Robert Bork
December 20, 2012
DON VINCENZO writes:
Robert Bork died yesterday. The nation has lost a great patriot, towering jurisprudential intellect, and devoted Christian.
I met him only once, but during our extended conversation (at an airport where we were awaiting boarding of a delayed flight), I came to realize that, to quote the Bard, Judge Bork’s qualities were such that:
Whenever the bright sun of heaven shall shine,
His honor and the greatness of his name, shall be…
Requiescat in pace.
Lawrence Auster writes at VFR:
The battle over Bork’s nomination to the Supreme Court in Fall 1987 was a landmark event in modern American history. Using a Sony Walkman at a law office where I was then working as a temp (ironically, it was the radical leftist law firm in Greenwich Village headed by Leonard Boudin, father of the Weather Underground terrorist Kathy Boudin), I listened, enthralled, to Bork’s testimony to the Senate Judiciary Committee. With his comprehensive understanding of the Constitution and ability to state it so clearly, which set him off from the mental sparrows who usually were nominated to the Supreme Court before and after him (think O’Connor, Kennedy, Souter), I felt I was listening to a mind with the same scope as Hamilton’s or Madison’s.

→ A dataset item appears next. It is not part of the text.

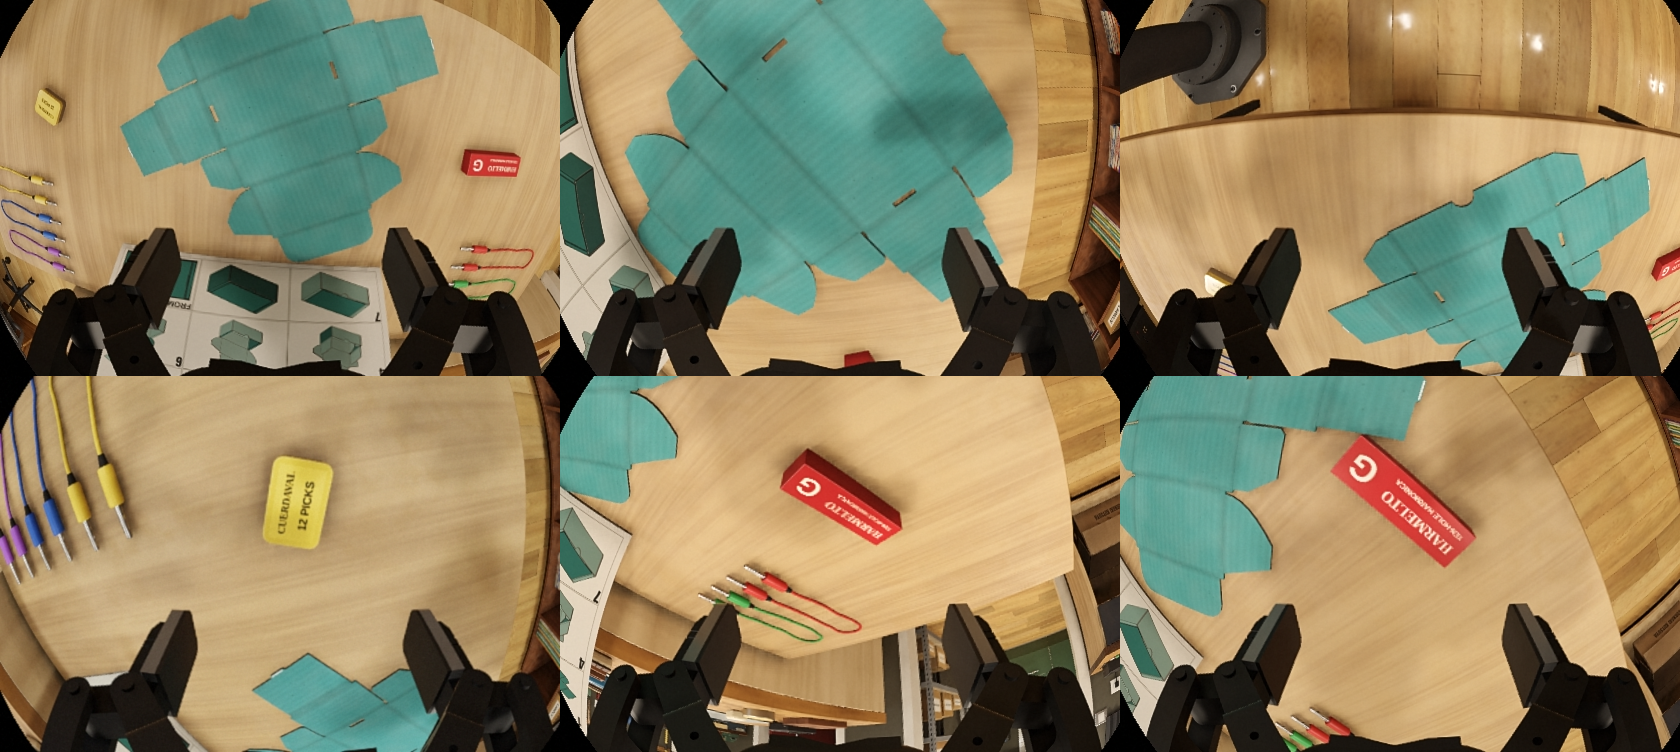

The lynching of Bork by the Democrats, led by the beyond-egregious Edward Kennedy, has frequently been identified as the beginning of the politics of personal destruction. Listening to Kennedy’s shockingly vile smearing of Bork at the hearings ended the last tiny bit of vestigial affection I had had for him. After that, I regarded him as simply a thug, and never veered from that view.